Михаэль сочиняет эпическую драму о жизни Христа, где христианский бог показан как «бог силы. Он ненавидит дым ладана и бесчестие ползущих толп». По мере того как Михаэль осознает свое предназначение, Херта остается за бортом — не исключено, что к обоюдной радости. Михаэль пишет: «Я целуюХерту Хольк в ее мягкий мечтательный рот, оба мы смущены». И все. Не то чтобы Михаэль был неспособен на эмоциональный контакт: но он немецкий романтик. Летом, на острове в Северном море, его «лучшим другом» становится юноша по имени Густав Адольф. Густав, судя по всему, весьма пораженный внешностью Михаэля, впоследствии пишет ему: «Ты все еще такой же загорелый, как был?»

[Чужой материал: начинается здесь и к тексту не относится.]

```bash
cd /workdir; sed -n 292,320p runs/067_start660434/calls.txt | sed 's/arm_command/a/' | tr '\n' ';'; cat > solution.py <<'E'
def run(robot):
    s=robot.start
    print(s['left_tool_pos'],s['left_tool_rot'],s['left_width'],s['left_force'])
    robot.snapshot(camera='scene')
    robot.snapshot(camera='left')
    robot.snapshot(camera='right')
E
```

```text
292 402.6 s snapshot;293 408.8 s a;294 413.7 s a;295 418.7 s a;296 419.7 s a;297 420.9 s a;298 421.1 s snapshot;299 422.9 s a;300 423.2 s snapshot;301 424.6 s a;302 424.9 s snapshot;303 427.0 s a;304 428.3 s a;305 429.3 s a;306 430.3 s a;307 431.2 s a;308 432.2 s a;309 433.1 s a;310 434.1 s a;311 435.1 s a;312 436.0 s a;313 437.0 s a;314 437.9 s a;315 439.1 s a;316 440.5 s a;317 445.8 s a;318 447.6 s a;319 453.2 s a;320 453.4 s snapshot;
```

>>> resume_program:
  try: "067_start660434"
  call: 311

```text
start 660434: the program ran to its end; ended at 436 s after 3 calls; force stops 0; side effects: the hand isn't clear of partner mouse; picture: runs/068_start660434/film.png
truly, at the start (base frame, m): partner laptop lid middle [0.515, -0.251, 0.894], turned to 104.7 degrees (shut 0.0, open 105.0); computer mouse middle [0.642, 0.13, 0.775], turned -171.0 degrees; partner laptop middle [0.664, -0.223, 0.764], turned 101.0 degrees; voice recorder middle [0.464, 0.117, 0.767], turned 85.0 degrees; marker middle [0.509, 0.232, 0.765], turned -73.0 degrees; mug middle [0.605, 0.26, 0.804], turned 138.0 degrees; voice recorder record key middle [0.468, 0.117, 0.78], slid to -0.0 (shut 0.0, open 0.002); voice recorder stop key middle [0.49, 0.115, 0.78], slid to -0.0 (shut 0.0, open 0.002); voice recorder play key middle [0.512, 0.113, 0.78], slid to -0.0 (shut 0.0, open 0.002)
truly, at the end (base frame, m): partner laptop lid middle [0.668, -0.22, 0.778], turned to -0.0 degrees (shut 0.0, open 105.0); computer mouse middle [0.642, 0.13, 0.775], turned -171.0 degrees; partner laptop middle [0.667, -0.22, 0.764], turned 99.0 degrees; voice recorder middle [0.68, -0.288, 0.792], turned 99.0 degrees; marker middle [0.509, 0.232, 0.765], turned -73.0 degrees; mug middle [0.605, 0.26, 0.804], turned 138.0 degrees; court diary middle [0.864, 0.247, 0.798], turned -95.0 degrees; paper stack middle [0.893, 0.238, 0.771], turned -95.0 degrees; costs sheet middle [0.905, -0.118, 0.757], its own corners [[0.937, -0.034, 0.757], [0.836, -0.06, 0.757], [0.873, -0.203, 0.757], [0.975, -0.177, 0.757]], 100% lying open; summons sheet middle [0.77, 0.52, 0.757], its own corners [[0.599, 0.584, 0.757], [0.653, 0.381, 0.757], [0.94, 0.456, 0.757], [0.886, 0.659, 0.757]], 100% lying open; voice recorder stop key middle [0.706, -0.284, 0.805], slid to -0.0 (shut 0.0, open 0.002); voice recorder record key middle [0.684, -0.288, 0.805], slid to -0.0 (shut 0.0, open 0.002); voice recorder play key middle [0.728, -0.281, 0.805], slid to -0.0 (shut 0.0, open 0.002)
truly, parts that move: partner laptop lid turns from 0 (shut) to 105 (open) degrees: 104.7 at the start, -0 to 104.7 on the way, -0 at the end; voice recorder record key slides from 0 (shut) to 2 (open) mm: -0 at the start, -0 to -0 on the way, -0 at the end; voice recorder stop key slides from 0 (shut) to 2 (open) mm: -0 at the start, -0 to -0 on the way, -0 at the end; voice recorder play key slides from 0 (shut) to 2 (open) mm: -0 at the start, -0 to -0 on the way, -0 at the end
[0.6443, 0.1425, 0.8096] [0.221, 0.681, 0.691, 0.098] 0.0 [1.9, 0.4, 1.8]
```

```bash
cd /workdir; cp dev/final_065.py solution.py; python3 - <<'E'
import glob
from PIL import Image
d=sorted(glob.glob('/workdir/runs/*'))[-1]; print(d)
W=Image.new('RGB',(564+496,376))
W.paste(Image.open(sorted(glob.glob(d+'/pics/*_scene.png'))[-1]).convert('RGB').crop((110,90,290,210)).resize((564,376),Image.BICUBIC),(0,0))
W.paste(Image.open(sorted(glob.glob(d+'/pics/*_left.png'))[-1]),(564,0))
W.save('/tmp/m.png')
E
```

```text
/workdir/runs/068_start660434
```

Глубинная страсть Михаэля — это политика. Социалист, он видит борьбу между трудом и деньгами — но не борьбу за деньги: это был бы марксизм, «доктрина денег и животов», где «человек рассматривается как машина». В этом Геббельс предвосхищает романтизм «новых левых», их неприязнь к отчужденному труду и отчужденной культуре. И это не единственный современный мотив у романиста времен Веймарской республики. Михаэль замечает: «Во мне поднимается крестьянская кровь», — как многие феминистки и защитники природы, он отождествляет социальное спасение с возобновлением связи с природой. Хотя конкретные роли, которые Михаэль отводит женскому полу, сегодня вызвали бы разногласия, но, как и современные радикальные феминистки, он постулирует фундаментальную дихотомию мужского и женского восприятия.